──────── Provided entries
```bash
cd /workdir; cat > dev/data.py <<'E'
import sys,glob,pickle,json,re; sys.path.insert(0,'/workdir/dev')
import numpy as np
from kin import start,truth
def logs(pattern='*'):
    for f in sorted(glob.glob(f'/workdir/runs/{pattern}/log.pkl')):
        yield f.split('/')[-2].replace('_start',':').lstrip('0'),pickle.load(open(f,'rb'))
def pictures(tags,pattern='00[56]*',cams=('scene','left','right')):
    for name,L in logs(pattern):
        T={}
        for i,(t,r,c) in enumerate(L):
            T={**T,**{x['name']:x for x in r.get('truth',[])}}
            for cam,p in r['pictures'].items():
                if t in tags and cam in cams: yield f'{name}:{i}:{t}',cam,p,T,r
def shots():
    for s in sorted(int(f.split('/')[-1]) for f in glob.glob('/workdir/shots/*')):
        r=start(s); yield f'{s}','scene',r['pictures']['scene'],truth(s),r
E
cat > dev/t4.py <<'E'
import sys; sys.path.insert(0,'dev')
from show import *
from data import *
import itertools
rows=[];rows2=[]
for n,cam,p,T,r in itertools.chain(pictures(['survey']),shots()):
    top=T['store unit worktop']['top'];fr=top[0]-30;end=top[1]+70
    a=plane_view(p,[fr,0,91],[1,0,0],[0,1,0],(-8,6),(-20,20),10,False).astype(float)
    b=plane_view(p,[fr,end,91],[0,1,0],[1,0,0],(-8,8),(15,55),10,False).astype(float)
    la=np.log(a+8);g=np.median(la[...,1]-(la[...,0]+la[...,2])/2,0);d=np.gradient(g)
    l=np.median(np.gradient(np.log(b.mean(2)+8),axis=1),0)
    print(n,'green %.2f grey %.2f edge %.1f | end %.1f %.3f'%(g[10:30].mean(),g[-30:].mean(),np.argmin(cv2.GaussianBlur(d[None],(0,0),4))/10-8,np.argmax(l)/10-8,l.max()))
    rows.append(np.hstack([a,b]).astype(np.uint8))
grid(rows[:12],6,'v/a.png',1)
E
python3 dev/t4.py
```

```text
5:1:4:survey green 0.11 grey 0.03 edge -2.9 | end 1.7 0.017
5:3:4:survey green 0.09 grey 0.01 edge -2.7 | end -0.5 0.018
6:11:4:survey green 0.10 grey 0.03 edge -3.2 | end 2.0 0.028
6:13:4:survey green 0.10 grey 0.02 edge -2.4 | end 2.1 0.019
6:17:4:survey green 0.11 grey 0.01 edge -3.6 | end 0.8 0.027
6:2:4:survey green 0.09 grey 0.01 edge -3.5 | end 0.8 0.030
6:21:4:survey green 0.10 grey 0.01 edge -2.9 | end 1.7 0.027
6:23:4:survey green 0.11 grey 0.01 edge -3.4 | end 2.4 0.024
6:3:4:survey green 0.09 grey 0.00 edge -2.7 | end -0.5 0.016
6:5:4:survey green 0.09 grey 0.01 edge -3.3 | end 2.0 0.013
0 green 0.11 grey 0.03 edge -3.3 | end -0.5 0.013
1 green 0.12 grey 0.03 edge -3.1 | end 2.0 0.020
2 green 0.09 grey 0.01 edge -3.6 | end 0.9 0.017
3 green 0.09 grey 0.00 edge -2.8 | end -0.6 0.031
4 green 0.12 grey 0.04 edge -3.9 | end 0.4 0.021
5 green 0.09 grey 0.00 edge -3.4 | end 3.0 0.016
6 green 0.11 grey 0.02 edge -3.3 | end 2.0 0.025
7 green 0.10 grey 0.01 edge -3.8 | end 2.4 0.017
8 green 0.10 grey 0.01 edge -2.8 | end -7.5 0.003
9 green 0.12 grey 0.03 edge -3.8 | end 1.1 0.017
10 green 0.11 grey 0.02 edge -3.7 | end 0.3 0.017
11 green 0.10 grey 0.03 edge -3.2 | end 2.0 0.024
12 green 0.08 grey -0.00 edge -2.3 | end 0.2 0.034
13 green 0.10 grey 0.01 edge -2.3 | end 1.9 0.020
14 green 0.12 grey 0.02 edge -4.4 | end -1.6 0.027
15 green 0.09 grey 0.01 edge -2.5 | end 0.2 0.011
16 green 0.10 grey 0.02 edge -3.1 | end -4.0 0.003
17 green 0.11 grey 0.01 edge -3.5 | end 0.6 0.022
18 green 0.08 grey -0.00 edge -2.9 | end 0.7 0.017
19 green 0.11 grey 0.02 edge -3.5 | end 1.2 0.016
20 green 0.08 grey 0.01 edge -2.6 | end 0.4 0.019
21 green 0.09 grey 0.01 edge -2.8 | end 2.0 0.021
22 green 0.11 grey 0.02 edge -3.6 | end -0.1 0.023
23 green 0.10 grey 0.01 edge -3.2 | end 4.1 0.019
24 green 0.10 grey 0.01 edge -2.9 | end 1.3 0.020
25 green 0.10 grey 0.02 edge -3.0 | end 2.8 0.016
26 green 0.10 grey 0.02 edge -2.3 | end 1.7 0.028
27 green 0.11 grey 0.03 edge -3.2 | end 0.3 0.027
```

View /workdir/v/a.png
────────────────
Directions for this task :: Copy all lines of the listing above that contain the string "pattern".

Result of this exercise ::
def logs(pattern='*'):
    for f in sorted(glob.glob(f'/workdir/runs/{pattern}/log.pkl')):
def pictures(tags,pattern='00[56]*',cams=('scene','left','right')):
    for name,L in logs(pattern):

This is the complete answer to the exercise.